Gospel Reflection Fifth Sunday of Lent

John 12: 20-33 Veronica Lawson RSM

Today’s gospel tells us that among those who go up to Jerusalem to worship at the feast of Passover are some “Greeks”. The reference is probably to a group known in the early church as “God-fearers”, although that designation is found only in Luke’s second volume, the Acts of the Apostles. These people were, in relation to Judaism, a bit like RCIA candidates in the Catholic tradition. They were certainly interested in Judaism and, because of their active interest in the Jewish faith, were possibly better informed about many of the Jewish traditions than those who had been members of the Jewish community all their lives. God-fearers seem to have been among the first Gentiles (non-Jews) to join the early Christian Jewish movement, i.e. the Jews who accepted Jesus as Messiah (or Christ).

For Jesus, the arrival of these God-fearing Greeks signals his “hour”. Earlier in John’s gospel, Jesus has insisted that his “hour” had not yet come. Now that his message receives global acknowledgement, or in the words of the Pharisees, now that “the world has gone after him” (John 20:19), he can announce that the hour of his glorification has come. Characteristically, Jesus uses a potent agricultural image to capture the transformative nature of his imminent death: like the grain of wheat, he must go into the earth and die in order to bear fruit. The same is true for his followers: to be concerned only with self-preservation is to “lose” one’s life; to give one’s life is to “keep it for eternal life”.

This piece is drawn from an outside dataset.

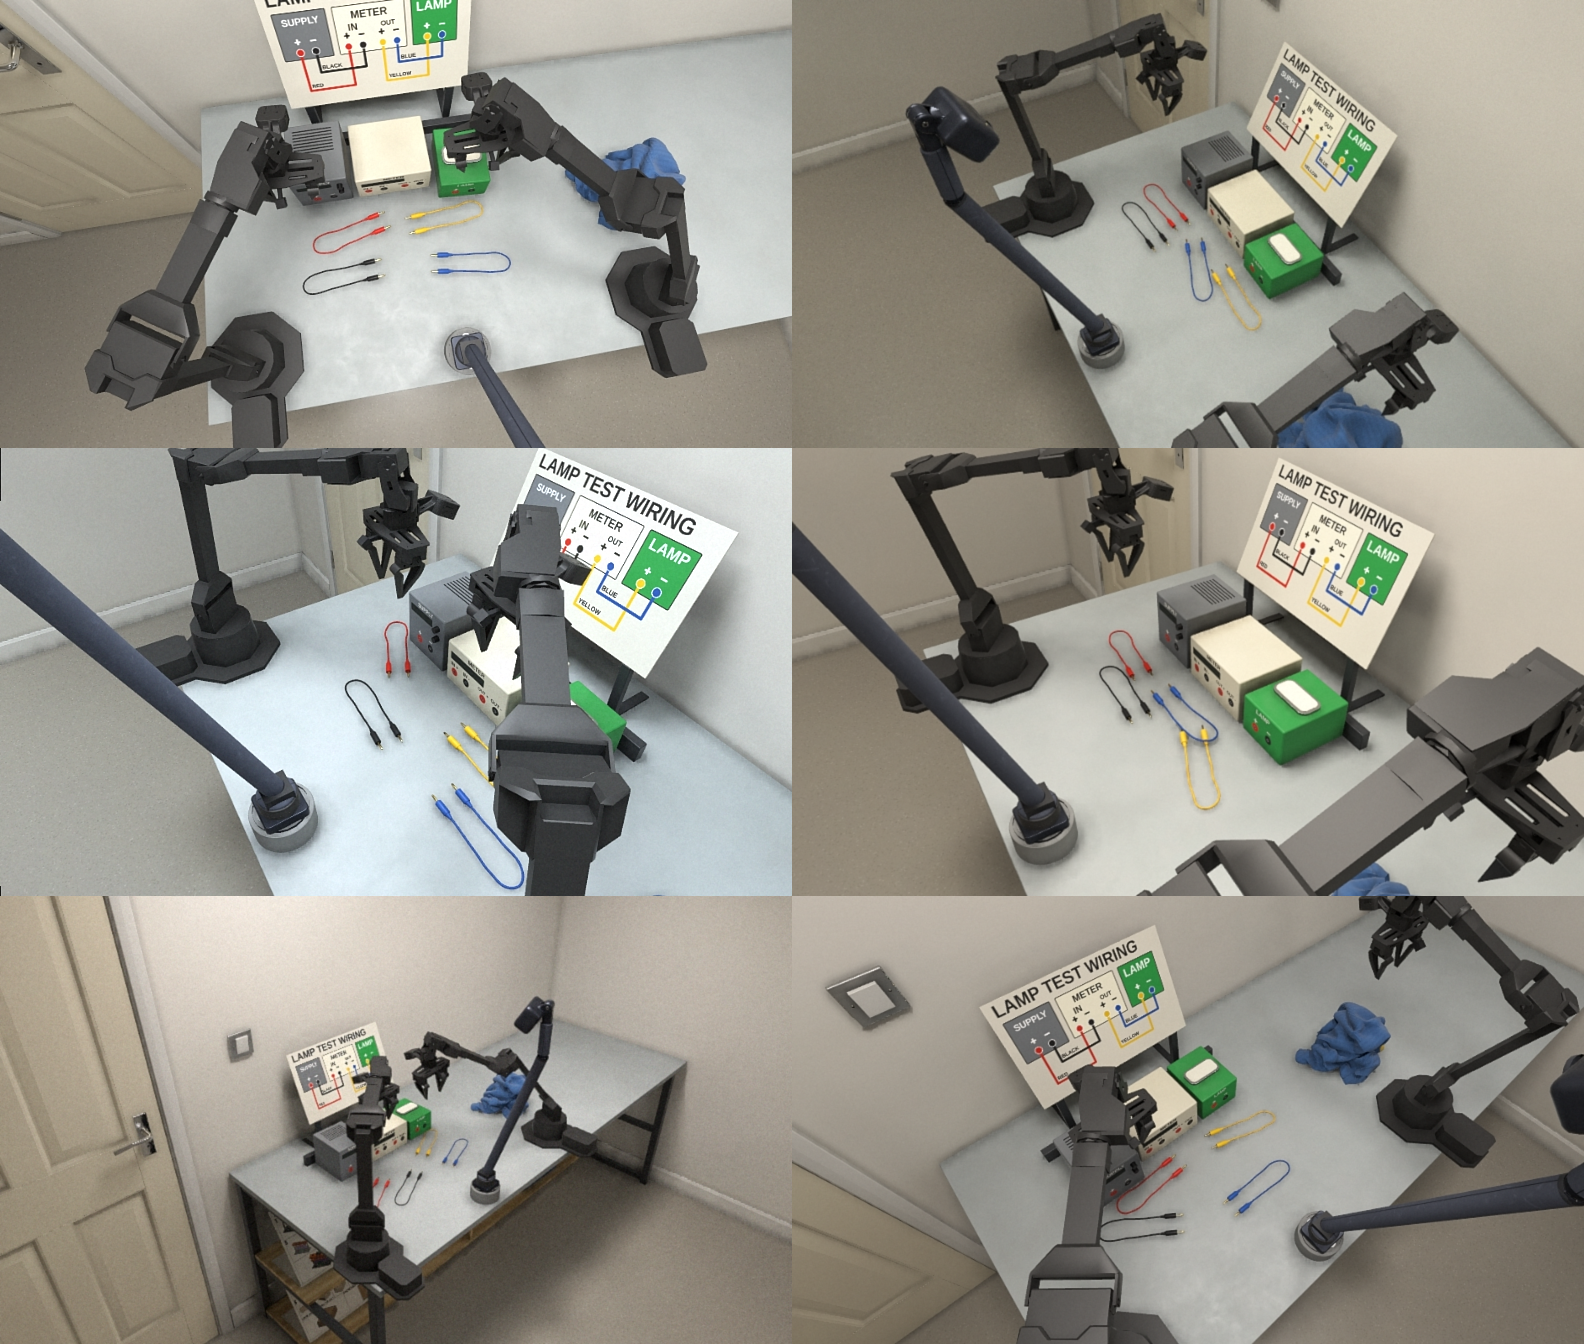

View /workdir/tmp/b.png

 Although the language is more explicit in John, the grain of wheat image echoes some aspects of the first reading from the prophet Jeremiah (31:31-34). Jeremiah presents the God of Israel as One who forgives and who is even prepared to forget the sins of the past. The people will be God’s garden: the seed planted within them is God’s Law. They will be God’s own billboard: the law of forgiveness and mercy will be written in their hearts. John uses the “eternal life” metaphor in much the same way as the other gospel writers use the “reign of God” or “kin-dom” image. To keep one’s life for “eternal life” has to do with living God’s transformative vision for creation in the present so that it might one day be fully realised.

In John’s gospel, Jesus’ death is also his being lifted up in glory. The moment of his death becomes the moment of drawing “all” to himself. The “all” includes all people, but is not restricted to the human community. It also allows for an ecological interpretation: in his death and exaltation, Jesus gathers the whole Earth community into the mystery of God’s redemptive and transforming love.